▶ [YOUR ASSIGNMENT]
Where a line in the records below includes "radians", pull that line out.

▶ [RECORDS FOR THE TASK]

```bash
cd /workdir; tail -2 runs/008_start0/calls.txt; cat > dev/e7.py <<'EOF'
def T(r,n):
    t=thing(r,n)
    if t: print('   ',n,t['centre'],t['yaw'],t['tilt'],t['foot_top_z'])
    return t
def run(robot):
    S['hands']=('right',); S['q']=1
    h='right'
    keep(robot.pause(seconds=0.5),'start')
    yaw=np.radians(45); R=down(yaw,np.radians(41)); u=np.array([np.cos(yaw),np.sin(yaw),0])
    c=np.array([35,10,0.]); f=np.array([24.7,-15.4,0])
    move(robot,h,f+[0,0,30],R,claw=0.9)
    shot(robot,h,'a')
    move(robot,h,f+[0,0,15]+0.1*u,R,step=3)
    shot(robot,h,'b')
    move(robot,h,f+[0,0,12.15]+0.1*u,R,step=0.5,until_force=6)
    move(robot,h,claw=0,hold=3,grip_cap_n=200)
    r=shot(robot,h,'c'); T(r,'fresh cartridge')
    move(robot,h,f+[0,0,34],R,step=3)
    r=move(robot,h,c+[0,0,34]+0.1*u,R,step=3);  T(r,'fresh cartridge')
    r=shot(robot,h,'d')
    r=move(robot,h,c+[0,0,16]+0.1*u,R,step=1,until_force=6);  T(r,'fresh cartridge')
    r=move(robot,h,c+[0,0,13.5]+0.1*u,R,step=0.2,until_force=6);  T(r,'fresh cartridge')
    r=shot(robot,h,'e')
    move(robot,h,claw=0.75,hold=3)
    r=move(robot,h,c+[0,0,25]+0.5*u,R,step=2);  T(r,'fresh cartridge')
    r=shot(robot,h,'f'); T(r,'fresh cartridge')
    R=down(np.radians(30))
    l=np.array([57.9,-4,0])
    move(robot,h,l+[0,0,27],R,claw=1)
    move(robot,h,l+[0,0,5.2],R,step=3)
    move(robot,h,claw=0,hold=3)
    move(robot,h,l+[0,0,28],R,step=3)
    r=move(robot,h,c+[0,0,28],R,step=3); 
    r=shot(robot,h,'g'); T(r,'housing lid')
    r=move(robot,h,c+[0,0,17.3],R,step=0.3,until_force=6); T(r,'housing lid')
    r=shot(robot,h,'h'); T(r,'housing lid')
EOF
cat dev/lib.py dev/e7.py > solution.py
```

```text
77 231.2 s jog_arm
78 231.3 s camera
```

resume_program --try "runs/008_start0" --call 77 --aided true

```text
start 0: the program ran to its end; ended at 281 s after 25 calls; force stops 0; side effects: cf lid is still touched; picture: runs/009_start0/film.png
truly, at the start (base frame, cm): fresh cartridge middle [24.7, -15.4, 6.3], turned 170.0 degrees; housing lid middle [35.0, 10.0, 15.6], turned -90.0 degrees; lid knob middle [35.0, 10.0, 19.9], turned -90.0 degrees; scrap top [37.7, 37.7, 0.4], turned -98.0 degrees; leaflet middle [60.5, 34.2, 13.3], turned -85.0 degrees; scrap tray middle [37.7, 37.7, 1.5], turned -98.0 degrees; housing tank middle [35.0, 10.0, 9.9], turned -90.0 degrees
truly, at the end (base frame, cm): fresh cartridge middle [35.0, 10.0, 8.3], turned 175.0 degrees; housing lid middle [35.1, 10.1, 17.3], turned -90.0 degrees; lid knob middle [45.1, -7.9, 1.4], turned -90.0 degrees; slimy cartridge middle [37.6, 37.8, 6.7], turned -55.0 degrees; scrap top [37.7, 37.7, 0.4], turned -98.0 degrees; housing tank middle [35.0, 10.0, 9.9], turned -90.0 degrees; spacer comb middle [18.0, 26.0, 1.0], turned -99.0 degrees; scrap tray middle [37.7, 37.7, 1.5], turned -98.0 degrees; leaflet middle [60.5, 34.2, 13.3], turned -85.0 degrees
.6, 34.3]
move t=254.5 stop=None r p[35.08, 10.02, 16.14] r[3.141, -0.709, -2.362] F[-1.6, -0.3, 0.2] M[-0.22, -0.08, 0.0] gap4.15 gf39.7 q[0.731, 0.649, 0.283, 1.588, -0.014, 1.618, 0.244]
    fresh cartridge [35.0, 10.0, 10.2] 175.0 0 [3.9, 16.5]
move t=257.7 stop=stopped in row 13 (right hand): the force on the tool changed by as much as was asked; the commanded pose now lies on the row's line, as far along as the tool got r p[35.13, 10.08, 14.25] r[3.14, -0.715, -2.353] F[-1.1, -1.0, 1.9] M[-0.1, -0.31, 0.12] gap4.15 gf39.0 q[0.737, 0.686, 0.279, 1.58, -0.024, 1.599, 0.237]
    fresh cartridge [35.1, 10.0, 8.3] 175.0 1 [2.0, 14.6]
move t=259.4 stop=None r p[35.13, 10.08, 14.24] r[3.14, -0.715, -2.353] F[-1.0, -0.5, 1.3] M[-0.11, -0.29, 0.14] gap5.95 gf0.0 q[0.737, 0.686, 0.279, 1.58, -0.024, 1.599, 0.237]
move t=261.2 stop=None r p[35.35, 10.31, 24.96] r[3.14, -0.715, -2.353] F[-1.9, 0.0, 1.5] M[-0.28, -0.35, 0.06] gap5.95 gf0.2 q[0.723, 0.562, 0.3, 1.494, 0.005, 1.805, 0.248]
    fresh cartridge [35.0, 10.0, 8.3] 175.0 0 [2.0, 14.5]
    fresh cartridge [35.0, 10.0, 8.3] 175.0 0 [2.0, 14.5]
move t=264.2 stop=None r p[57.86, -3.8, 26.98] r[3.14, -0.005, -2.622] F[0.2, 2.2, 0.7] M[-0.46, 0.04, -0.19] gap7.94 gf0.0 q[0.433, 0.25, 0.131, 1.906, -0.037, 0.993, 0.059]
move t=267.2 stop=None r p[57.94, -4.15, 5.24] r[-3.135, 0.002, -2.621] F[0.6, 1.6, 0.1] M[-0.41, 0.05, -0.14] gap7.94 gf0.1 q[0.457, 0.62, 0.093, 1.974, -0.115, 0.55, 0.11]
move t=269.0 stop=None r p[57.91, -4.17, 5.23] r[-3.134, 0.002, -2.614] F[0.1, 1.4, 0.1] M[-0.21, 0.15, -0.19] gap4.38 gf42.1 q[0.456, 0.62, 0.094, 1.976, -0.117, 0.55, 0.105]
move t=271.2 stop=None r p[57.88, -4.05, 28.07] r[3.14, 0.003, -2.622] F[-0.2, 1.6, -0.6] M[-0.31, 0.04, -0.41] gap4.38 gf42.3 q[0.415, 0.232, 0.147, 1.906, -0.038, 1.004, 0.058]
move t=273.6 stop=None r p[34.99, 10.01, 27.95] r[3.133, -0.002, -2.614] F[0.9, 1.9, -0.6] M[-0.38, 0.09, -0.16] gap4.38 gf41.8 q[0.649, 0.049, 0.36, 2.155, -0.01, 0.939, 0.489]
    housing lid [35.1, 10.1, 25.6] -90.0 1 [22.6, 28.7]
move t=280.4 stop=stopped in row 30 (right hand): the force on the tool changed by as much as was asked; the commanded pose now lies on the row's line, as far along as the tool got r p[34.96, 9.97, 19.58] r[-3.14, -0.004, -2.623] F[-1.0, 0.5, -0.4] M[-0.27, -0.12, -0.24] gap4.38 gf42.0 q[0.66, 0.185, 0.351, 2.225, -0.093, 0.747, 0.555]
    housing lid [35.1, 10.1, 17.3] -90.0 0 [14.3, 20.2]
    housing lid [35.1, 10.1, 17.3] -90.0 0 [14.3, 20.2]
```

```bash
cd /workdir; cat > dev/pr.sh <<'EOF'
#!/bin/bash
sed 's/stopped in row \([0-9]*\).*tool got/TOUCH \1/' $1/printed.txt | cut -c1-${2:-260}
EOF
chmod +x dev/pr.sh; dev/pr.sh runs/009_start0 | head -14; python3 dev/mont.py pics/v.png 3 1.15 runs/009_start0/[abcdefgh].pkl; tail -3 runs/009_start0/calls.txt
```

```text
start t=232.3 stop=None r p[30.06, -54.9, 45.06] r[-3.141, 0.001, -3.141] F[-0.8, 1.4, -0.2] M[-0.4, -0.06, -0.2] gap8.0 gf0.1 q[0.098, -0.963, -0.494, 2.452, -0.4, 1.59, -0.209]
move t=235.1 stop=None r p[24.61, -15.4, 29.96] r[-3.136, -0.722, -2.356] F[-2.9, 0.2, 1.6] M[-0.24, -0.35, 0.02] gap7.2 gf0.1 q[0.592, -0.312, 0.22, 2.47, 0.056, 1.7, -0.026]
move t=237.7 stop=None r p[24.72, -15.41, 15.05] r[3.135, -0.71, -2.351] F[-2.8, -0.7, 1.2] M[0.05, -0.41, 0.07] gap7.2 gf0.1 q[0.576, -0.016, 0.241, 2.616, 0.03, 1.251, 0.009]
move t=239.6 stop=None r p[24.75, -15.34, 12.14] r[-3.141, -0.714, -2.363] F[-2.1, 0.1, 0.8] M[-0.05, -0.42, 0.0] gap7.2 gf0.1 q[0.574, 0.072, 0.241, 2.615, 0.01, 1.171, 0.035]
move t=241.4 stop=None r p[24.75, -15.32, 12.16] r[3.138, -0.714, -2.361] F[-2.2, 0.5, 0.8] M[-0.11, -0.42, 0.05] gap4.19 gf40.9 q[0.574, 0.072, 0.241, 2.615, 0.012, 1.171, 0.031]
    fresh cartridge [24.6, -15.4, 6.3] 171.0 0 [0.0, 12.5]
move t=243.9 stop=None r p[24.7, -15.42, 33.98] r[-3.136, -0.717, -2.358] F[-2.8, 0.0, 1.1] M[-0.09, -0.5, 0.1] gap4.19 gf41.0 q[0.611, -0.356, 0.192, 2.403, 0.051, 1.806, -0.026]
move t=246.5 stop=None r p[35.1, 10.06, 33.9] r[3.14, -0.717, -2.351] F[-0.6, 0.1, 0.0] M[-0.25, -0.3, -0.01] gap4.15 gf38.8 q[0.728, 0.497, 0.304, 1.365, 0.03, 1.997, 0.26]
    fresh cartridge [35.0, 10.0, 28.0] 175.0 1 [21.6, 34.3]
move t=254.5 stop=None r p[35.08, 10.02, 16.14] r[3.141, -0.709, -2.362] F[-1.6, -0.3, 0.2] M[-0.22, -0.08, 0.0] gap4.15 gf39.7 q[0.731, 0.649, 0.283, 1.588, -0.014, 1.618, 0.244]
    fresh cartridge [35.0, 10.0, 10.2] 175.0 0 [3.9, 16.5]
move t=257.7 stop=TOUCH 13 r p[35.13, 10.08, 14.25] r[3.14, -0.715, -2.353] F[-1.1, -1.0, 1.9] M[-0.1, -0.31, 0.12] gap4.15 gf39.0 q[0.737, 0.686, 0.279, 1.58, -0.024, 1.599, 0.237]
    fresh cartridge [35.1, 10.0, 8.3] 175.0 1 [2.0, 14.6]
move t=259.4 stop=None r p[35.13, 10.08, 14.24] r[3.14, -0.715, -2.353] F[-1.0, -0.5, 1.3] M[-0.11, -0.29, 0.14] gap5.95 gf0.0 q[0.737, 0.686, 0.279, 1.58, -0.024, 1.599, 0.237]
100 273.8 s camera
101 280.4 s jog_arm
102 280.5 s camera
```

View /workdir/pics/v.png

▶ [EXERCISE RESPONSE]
    yaw=np.radians(45); R=down(yaw,np.radians(41)); u=np.array([np.cos(yaw),np.sin(yaw),0])
    R=down(np.radians(30))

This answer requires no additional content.